Wu has been appointed to the U.S. President's Export Council to give advises to the White House on trade issues.

On the issue of whether Washington will label China as a "currency manipulator" if China refuses to appreciate its currency as the U.S. side has asked for, the U.S. congressman said: "We will have to see."

Meanwhile, on whether the U.S. will lift restrictions on exports to China of some high-tech products to reduce the huge trade deficit with China, Wu said: "I don't think it will play a major role in recalibrating the monetary value going back and forth."

But he added that there will be some adjustments on the U.S. side on what things will be on which list. However, he did not go to details.

"I don't think that will be a tremendous monetary effect," he stressed.

He took Oregon, the state he is representing, as an example, saying that Intel is shipping the chip sets to China and put them into final consumer products there and shipping back to the United States.

He said exports of chip sets are of very high value, but not in the sense of high-tech restrictions. This is one way to increase exports to China to reduce the U.S. trade deficit.

He said the currency issue will continue to be important in the trade relationship between the two sides besides diplomacy, national security and environment, and trade relationship is the one that needs to be recalibrated.

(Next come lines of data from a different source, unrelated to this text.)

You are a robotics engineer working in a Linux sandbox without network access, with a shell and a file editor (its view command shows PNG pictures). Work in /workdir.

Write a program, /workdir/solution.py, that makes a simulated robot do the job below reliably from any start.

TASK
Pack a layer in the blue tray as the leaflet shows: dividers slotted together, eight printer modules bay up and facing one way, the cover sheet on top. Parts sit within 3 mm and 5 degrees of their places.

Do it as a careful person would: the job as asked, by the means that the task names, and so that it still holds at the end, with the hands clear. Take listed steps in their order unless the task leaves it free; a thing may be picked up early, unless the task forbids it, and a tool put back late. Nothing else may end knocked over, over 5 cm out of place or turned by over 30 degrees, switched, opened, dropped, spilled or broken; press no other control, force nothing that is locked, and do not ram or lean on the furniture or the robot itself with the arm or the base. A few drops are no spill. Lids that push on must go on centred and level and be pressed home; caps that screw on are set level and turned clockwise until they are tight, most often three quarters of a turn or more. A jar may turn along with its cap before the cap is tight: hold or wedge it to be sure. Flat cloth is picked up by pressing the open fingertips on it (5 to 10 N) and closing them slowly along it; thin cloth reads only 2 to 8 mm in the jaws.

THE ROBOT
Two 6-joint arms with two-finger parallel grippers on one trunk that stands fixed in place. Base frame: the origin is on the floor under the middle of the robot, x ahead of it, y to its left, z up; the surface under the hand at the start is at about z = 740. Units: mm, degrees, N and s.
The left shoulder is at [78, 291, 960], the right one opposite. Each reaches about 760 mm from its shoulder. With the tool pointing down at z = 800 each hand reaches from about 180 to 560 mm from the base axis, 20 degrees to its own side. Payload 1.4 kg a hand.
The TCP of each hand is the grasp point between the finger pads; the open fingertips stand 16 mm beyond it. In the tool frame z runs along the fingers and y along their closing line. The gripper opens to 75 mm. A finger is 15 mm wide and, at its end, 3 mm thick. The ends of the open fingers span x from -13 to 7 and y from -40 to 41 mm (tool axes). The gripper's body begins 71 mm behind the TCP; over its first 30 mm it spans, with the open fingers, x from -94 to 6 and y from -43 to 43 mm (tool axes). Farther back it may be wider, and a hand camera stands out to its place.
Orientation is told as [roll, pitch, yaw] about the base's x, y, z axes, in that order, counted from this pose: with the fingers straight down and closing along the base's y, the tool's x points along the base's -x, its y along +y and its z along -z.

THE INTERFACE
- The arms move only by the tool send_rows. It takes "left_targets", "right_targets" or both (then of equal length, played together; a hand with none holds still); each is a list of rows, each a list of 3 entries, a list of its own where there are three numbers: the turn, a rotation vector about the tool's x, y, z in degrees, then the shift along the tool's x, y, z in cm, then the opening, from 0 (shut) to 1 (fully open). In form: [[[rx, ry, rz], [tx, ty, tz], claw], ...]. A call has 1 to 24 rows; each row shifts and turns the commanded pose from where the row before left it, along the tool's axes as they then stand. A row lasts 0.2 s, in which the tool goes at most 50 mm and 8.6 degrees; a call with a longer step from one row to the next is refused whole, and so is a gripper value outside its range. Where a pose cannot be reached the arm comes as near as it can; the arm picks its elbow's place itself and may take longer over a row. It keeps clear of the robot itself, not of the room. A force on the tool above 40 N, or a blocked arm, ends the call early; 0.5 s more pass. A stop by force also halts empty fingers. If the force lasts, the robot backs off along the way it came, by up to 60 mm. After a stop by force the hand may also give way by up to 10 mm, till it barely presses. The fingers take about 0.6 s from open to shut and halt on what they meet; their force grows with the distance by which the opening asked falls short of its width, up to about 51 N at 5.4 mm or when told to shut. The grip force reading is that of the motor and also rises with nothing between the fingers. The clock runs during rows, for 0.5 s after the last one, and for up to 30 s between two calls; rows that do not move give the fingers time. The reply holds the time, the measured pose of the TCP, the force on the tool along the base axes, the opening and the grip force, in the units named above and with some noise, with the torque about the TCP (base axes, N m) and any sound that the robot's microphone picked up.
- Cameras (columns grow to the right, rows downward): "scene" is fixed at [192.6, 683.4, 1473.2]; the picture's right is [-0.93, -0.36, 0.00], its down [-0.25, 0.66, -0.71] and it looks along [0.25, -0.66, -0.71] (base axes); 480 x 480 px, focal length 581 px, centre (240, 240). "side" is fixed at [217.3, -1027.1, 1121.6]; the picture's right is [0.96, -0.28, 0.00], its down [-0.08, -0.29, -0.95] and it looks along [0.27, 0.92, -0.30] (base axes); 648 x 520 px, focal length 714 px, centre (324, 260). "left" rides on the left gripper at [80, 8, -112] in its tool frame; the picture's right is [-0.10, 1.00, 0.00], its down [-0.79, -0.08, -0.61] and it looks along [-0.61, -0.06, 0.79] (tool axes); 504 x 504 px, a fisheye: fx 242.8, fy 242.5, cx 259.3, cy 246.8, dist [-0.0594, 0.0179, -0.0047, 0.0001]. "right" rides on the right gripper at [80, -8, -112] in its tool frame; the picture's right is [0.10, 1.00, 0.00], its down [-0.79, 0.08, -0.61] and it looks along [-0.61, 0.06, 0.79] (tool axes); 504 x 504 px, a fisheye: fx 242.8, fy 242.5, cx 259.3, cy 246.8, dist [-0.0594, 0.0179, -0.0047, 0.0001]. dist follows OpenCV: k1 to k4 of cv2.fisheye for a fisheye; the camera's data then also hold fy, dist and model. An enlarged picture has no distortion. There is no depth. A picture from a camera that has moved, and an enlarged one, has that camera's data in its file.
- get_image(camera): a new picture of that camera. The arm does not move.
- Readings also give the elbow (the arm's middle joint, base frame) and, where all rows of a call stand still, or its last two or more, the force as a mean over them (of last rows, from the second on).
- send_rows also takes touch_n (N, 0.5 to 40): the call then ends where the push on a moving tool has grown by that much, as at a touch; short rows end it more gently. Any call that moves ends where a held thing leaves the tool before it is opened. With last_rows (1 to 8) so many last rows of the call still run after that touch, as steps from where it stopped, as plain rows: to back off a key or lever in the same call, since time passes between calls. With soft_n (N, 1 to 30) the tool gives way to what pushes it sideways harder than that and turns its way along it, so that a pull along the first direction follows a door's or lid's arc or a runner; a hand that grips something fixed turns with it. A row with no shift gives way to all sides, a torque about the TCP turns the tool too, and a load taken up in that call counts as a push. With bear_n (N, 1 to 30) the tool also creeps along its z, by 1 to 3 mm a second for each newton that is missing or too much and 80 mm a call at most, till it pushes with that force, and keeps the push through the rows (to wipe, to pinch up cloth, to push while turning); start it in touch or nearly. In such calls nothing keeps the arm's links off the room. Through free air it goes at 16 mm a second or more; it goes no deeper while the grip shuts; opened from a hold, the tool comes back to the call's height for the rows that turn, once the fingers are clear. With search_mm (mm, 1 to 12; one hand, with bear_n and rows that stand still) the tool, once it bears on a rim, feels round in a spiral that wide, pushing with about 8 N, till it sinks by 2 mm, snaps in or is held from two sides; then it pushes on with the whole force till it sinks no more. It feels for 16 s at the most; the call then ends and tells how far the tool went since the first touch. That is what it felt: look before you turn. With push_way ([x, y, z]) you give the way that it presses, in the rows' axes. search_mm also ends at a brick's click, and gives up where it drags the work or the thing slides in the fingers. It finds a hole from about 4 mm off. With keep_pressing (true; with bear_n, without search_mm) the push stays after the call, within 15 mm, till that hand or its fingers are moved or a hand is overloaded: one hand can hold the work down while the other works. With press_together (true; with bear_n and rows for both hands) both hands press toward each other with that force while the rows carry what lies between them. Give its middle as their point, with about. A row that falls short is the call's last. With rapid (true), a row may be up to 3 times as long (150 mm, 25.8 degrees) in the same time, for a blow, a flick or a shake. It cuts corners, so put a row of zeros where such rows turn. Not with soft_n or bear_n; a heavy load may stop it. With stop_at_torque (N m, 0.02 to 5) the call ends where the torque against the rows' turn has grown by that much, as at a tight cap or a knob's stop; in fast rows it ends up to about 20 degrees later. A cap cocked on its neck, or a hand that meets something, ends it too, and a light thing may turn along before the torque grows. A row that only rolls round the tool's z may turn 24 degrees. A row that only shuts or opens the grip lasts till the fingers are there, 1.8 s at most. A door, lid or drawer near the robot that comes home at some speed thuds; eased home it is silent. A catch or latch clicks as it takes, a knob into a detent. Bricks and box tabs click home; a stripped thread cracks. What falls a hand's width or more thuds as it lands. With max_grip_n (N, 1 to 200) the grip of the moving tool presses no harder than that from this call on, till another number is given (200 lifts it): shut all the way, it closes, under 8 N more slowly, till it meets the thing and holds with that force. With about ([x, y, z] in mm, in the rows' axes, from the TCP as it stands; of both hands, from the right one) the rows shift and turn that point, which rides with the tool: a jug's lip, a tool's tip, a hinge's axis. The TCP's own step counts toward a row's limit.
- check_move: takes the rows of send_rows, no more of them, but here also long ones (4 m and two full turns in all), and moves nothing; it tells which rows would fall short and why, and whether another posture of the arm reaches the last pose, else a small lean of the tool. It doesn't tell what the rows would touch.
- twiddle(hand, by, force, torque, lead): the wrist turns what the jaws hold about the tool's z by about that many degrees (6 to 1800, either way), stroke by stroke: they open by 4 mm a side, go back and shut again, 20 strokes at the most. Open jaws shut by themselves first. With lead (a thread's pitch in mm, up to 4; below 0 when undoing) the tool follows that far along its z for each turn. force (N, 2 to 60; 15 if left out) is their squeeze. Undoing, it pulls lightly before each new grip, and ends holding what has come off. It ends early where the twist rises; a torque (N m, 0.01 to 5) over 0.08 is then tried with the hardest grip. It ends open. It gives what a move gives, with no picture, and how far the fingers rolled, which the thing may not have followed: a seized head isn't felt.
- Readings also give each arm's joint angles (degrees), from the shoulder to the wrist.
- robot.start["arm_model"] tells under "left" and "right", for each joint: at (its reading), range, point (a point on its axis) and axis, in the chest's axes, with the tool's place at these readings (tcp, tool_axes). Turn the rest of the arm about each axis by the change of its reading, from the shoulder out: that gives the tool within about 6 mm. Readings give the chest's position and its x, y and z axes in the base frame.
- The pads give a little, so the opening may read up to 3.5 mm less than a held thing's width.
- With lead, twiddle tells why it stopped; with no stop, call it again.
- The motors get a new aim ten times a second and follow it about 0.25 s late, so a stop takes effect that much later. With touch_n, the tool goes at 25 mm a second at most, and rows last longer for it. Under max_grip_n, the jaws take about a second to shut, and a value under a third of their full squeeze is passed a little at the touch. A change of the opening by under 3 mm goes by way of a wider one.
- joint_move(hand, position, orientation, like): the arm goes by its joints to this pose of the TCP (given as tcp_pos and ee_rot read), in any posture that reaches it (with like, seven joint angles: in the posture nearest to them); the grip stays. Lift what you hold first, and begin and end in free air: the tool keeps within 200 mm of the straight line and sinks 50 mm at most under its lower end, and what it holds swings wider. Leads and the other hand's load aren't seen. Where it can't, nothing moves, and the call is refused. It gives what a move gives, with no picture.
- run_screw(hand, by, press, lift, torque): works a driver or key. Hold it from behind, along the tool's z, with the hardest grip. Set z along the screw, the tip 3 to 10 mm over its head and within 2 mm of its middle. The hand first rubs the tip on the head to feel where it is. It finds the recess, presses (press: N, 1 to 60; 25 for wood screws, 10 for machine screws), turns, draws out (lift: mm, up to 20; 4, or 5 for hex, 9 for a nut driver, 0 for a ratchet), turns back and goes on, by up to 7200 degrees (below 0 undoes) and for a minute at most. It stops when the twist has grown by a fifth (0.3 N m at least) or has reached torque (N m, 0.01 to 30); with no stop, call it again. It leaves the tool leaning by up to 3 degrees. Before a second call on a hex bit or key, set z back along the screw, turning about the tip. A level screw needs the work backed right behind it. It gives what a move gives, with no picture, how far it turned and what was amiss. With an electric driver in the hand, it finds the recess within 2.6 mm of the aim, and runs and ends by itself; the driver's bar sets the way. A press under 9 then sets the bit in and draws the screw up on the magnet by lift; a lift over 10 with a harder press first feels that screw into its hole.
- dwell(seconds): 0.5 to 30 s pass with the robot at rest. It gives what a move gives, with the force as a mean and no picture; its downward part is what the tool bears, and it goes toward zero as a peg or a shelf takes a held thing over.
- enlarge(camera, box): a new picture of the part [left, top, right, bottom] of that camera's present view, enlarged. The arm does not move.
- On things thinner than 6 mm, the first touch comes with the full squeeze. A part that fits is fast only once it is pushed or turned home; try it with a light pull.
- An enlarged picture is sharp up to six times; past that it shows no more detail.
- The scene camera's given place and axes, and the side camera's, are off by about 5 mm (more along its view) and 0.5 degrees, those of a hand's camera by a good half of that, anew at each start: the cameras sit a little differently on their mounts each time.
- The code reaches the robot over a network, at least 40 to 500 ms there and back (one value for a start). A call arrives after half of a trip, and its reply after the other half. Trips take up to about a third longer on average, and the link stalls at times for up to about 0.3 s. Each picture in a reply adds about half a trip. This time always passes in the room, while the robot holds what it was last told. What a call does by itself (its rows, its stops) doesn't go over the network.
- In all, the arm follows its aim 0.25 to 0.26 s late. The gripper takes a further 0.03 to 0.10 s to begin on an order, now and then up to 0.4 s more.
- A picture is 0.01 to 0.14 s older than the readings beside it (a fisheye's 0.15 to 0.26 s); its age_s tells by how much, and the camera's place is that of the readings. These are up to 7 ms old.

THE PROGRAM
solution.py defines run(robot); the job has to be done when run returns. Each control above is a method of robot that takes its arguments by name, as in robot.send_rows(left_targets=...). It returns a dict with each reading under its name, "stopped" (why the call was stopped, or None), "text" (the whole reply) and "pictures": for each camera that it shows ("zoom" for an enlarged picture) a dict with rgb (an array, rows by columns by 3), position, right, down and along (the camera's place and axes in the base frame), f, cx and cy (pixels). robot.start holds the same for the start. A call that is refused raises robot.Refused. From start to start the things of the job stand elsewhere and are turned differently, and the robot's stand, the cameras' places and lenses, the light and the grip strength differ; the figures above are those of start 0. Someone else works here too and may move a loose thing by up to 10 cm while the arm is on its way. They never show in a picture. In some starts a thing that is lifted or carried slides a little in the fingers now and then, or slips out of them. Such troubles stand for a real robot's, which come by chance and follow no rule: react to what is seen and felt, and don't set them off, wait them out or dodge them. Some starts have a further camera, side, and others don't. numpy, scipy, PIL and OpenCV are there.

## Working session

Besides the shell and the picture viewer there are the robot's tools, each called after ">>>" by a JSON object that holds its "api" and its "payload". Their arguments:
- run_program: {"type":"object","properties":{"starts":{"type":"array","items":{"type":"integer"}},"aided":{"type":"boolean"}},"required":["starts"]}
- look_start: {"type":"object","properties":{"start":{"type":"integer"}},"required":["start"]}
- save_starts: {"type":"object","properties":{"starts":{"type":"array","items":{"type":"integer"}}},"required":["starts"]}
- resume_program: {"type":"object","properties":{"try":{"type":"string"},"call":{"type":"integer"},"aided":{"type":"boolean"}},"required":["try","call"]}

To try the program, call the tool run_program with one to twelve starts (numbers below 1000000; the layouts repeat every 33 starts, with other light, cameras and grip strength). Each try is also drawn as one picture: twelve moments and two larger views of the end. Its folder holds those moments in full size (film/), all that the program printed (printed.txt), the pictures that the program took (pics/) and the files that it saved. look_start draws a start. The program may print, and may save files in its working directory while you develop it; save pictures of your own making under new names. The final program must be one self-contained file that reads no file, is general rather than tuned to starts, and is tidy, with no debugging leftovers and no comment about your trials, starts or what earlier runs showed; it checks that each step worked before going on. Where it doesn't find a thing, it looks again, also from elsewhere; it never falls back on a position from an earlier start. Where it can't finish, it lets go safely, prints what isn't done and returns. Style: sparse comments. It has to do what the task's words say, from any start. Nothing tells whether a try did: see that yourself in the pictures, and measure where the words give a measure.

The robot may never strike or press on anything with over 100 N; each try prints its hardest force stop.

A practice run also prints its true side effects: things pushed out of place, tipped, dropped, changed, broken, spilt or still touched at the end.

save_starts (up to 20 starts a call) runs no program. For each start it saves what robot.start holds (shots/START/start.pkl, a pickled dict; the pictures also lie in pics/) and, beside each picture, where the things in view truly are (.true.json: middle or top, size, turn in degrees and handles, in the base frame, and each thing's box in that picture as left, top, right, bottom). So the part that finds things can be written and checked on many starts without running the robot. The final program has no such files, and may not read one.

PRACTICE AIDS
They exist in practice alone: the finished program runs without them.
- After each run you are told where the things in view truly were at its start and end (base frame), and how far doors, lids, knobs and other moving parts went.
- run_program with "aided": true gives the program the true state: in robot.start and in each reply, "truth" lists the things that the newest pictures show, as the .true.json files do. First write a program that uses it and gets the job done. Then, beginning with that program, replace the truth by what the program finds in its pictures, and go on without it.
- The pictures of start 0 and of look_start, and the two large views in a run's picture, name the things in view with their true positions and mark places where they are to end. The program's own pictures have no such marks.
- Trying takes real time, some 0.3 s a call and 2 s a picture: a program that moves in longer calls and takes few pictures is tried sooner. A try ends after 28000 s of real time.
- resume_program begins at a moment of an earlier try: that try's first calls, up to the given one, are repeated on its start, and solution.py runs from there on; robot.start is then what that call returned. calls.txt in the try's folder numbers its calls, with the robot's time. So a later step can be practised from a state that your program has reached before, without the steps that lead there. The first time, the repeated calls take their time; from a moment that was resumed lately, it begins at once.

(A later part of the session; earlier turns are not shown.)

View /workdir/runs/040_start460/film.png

Both sides will have major roles to play to make it a sustainable trade relationship, he added.

Wu meanwhile pointed out the need for the United States to make some changes to ways of consumption and investment.

"We, the United States, have over consumed in the short term and under- invested for the long term, and we need to become a more productive society and more investment-oriented society, and that will help our exports," he said.